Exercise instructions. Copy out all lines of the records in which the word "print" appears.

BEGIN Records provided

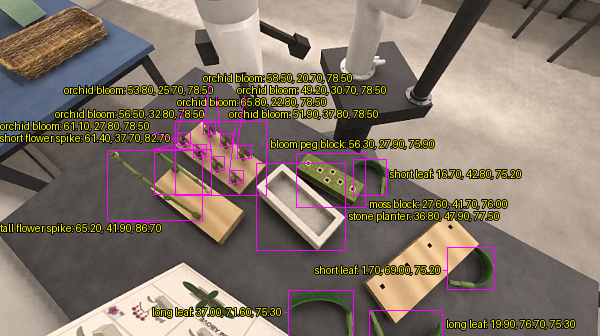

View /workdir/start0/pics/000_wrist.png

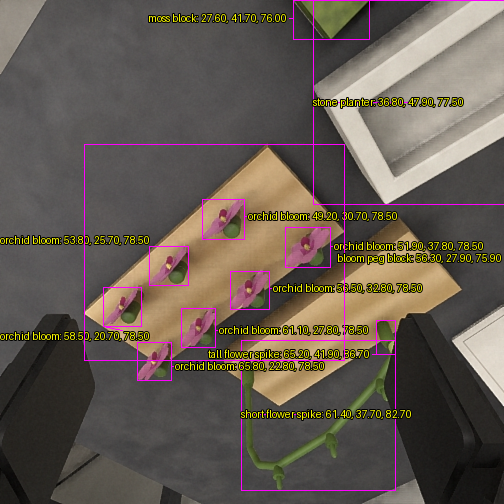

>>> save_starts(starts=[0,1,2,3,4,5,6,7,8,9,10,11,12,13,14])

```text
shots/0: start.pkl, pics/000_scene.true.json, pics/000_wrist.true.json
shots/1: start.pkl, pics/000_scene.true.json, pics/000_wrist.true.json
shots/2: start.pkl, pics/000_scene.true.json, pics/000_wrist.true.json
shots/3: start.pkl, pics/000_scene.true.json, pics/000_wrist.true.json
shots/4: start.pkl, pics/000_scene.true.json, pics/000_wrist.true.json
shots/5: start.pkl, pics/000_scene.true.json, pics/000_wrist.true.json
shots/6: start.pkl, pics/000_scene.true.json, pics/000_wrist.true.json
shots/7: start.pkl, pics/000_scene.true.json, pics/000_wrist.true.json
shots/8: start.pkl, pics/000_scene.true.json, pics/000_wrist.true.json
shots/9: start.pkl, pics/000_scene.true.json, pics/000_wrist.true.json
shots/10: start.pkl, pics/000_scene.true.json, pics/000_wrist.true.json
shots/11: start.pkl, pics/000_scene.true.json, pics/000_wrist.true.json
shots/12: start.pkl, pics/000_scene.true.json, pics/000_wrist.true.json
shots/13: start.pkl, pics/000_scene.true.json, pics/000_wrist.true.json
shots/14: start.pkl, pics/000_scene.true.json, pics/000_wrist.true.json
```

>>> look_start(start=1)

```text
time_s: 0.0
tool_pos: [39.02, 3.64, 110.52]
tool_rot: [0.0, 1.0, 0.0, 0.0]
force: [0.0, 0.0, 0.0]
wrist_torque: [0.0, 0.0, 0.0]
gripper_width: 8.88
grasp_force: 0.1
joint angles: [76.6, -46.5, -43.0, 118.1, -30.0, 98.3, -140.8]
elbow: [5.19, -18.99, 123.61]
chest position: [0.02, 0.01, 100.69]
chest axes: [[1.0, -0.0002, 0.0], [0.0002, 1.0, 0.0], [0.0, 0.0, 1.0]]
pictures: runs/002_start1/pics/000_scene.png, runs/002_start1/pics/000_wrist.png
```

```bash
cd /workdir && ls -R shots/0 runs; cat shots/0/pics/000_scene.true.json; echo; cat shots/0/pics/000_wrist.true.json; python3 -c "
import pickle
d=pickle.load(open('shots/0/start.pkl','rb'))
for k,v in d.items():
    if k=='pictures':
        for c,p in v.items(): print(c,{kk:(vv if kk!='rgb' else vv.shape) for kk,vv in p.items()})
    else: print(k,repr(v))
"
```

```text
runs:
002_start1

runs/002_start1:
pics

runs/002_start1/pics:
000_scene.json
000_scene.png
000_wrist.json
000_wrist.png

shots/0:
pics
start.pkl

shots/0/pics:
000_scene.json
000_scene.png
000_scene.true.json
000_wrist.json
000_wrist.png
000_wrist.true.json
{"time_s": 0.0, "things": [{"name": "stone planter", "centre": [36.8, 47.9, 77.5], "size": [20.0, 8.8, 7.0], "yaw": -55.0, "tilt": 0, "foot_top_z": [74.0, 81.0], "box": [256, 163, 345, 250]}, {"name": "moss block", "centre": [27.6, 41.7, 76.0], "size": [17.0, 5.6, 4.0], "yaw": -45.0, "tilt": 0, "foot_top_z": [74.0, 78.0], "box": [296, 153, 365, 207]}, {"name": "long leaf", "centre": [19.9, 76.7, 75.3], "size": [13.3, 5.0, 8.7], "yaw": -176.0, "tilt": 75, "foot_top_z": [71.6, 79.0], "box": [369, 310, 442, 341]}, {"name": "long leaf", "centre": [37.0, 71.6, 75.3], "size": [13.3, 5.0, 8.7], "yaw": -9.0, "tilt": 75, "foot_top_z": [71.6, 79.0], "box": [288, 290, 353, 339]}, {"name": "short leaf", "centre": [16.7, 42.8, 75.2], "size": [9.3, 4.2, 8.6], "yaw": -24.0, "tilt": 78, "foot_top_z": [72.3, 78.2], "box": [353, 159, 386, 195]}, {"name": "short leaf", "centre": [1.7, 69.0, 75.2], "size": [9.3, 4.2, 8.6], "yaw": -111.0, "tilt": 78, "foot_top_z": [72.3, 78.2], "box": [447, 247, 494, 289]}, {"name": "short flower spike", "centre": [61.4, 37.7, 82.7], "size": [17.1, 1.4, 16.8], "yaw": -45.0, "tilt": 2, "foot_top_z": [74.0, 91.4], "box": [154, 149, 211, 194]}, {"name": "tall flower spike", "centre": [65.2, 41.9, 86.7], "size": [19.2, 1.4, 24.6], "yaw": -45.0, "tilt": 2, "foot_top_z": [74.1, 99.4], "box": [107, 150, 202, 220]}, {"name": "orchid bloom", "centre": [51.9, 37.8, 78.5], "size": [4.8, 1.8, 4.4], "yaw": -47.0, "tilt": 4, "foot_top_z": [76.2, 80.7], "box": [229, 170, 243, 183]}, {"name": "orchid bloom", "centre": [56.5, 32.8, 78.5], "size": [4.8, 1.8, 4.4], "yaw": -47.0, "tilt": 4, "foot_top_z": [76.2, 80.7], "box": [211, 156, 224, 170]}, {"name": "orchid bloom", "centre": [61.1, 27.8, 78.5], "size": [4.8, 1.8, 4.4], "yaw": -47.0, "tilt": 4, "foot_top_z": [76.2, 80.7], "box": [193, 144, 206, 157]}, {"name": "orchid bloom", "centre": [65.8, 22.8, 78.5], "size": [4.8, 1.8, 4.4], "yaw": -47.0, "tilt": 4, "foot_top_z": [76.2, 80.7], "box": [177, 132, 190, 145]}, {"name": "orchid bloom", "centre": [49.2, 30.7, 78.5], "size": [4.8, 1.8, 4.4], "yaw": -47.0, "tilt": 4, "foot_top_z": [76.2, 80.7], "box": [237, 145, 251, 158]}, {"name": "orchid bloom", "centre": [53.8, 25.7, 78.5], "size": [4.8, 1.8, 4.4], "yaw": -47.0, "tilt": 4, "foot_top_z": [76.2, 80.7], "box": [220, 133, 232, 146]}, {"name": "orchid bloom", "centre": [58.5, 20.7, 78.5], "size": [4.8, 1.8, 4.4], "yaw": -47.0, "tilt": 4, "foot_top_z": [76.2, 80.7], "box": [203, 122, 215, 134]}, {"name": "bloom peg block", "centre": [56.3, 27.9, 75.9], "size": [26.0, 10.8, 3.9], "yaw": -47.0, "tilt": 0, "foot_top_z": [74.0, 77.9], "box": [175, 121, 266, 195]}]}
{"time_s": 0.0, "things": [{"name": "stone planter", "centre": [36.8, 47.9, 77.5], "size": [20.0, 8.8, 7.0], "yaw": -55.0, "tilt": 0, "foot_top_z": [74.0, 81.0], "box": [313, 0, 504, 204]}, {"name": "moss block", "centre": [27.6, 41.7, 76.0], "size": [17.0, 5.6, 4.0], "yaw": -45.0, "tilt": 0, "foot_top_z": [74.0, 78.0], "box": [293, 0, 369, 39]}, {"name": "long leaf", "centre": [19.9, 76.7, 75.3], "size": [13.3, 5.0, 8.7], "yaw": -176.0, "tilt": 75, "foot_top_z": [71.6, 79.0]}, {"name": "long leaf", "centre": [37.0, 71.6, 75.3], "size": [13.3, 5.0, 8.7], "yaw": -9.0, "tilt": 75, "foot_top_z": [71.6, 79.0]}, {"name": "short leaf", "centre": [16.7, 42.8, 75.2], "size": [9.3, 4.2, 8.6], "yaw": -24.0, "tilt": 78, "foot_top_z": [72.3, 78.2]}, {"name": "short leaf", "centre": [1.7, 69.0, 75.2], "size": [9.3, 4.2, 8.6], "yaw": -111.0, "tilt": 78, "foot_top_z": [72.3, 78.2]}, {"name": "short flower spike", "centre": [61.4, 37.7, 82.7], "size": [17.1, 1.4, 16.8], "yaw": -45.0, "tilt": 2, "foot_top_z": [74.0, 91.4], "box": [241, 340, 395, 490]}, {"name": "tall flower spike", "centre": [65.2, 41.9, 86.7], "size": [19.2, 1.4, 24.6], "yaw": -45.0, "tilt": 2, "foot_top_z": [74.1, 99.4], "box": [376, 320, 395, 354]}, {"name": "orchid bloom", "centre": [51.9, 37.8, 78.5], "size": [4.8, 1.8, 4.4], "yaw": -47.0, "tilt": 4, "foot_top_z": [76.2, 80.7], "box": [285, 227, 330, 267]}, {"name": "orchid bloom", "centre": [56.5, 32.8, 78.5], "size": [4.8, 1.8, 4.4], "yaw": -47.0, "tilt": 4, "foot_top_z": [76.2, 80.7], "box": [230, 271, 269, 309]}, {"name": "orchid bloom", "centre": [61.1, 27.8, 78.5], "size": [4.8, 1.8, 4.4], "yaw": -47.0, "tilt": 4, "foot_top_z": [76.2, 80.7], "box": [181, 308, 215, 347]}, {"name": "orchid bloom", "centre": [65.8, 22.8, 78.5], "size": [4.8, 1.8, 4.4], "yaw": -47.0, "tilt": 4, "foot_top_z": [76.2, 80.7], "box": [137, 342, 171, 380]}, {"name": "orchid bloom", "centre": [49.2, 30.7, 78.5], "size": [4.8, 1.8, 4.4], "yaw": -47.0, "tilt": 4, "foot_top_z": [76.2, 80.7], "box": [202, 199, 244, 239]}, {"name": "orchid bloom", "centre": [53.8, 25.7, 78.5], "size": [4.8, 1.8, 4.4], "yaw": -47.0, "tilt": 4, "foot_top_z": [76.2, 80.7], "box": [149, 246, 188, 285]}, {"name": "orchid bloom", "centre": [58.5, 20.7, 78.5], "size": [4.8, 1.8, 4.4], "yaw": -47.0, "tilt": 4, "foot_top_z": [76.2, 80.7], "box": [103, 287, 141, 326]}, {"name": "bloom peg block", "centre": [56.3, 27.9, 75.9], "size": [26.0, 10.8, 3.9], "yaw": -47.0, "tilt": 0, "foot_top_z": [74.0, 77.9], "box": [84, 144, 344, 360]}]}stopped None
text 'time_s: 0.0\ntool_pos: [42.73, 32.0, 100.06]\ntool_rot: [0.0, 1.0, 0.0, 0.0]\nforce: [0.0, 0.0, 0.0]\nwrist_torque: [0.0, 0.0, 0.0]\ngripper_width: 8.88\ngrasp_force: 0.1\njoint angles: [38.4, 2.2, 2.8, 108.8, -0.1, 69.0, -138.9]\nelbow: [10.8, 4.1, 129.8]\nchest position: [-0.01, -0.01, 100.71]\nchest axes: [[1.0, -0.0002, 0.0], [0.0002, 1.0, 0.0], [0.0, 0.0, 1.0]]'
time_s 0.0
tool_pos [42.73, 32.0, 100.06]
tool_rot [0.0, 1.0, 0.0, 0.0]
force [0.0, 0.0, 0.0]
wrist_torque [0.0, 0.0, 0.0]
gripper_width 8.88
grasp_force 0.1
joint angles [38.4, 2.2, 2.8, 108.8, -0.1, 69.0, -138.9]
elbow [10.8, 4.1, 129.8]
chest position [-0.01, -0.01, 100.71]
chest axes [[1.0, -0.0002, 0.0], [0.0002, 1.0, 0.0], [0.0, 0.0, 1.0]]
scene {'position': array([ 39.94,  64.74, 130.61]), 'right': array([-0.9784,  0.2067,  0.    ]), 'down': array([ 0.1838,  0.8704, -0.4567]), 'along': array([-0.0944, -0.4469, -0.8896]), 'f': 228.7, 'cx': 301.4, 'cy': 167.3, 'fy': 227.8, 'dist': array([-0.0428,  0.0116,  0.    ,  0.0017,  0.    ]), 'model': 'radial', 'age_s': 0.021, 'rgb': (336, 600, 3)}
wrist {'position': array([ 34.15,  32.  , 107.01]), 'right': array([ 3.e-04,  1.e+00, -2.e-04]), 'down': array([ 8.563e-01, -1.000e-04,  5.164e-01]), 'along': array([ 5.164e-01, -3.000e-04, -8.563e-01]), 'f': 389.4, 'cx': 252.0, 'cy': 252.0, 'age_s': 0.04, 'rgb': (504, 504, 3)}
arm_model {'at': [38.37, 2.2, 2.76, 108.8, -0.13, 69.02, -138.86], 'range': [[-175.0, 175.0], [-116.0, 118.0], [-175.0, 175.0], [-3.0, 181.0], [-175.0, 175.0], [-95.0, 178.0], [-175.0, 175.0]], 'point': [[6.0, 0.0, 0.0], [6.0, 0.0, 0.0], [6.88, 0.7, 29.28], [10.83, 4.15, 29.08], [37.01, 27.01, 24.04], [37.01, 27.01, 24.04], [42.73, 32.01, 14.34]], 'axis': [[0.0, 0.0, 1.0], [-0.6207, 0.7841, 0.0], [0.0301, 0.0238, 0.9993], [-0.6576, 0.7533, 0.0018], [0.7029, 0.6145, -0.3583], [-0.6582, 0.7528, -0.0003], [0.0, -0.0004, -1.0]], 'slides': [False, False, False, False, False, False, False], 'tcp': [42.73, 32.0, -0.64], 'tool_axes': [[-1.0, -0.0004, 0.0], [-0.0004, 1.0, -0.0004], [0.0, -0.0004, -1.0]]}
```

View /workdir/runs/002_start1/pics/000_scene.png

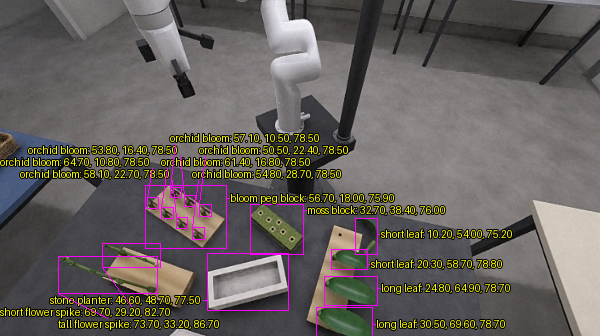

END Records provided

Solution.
        for c,p in v.items(): print(c,{kk:(vv if kk!='rgb' else vv.shape) for kk,vv in p.items()})
    else: print(k,repr(v))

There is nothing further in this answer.